The other important area where Biden has taken bold initiatives is on the role of the worker unions which has been argued as a major source of the rising inequality. Union membership has declined precipitously in the US and accounted for about 10.8 per cent of US employees last year, half the rate in 1983. Biden issued an executive order establishing the White House Task Force on Worker Organizing and Empowerment, a move that aims to help unions expand their ranks. The White House also issued a fact sheet, saying that Biden’s proposed $2.3 trillion infrastructure plan would create many union jobs in construction, clean energy and other fields by, for instance, requiring companies that receive money under the legislation not to oppose unionization efforts. Biden has vigorously supported the Protecting the Right to Organize Act, the most pro-union legislation to advance in the Congress since the 1930s. Among other things, the ‘Pro Act’ would take away some of corporate America’s most effective tactics in fighting unionization and give state and local employees in all 50 states the right to unionize. In this way, Biden is undertaking an extraordinary effort to help reverse the decades-long decline in labour unions’ membership and power.

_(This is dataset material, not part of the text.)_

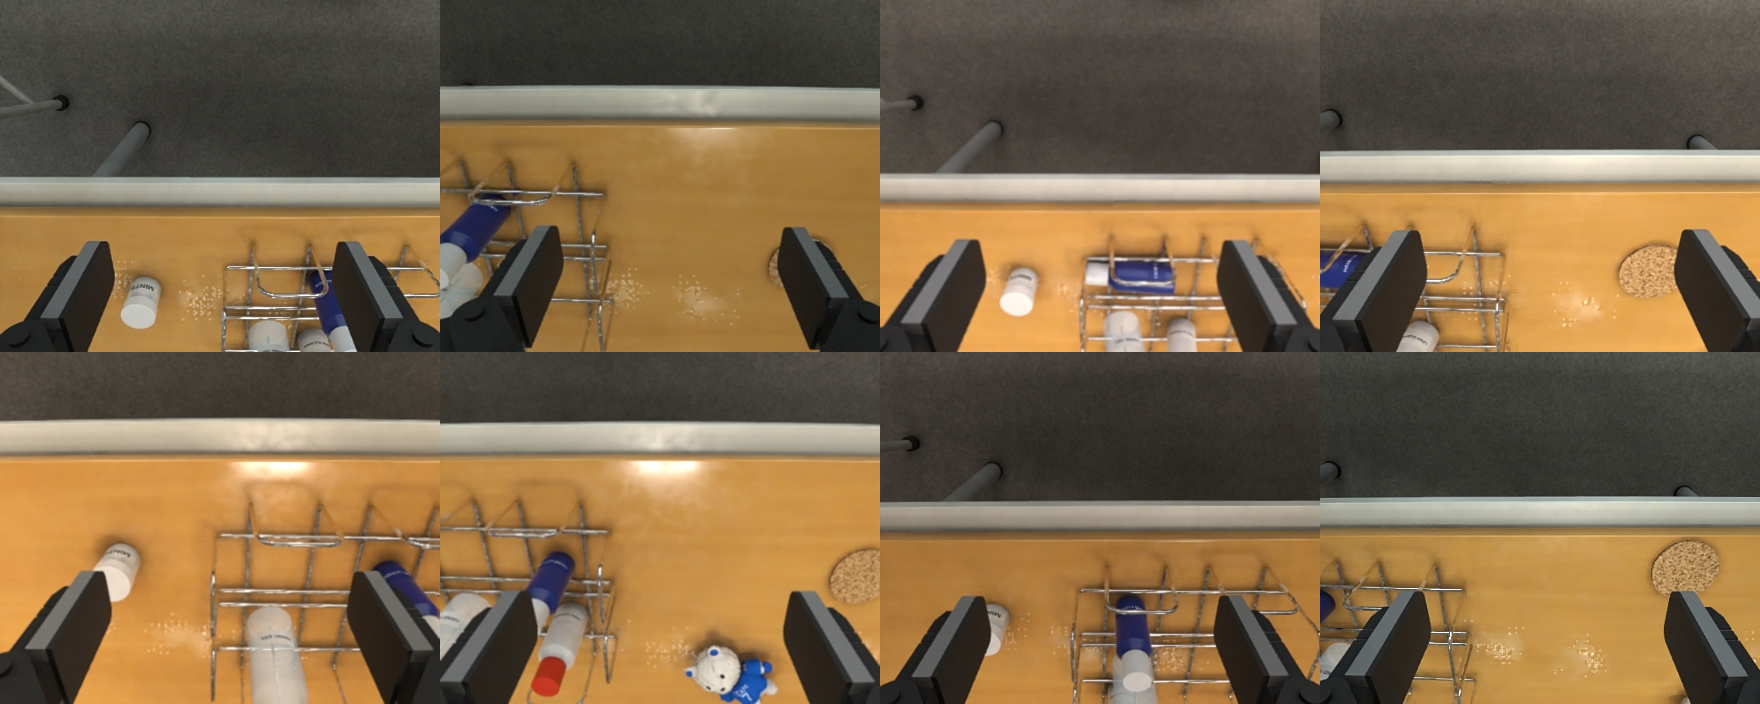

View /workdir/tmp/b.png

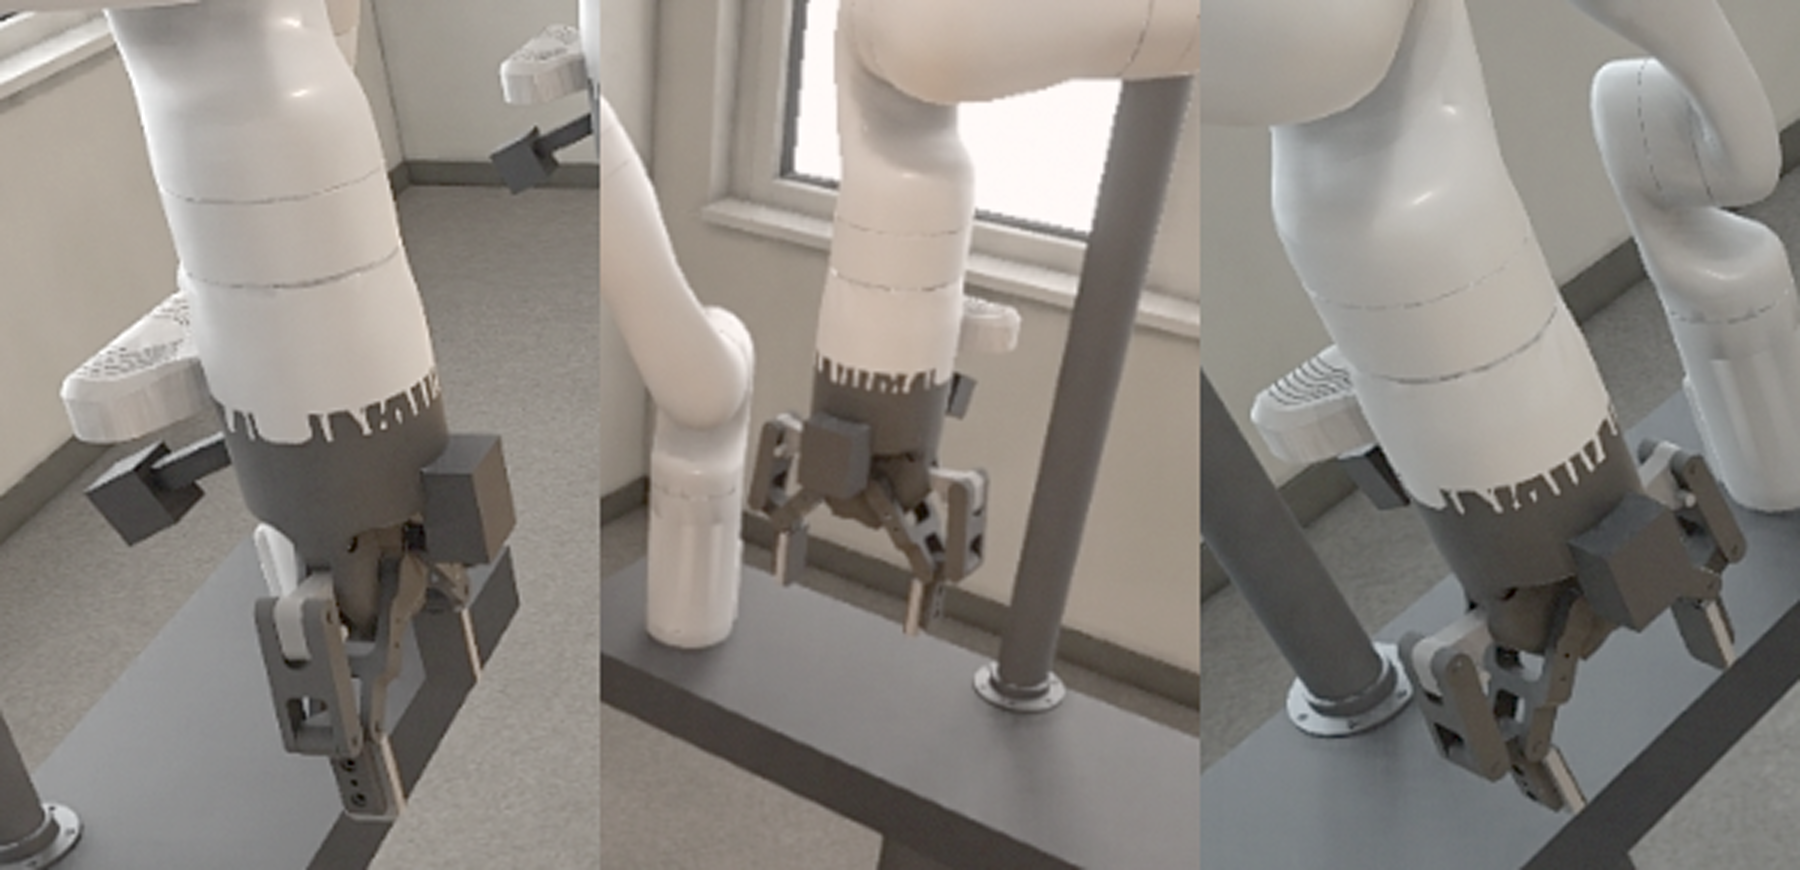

Finally, Biden signed an executive order that requires federal contractors to pay a $15-an-hour minimum wage. Currently, the minimum wage for federal workers is $10.95 per hour and the tipped minimum wage is $7.65 per hour. The Minimum Wage legislation was started by Roosevelt in 1938 as part of the New Deal where he famously intended this rate to be “more than a bare subsistence level”. The minimum wage was created expressly to ensure that people of all skill-levels, if they worked, could “earn a decent living” off those wages — thus, a living wage. Over the last few decades, this has been a bone of contention and a serious political issue in the US.
This ‘leftward’ shift of the Biden administration is very illuminating given it has implications for other world economies too, namely India, where inequality is currently one of the highest in the world.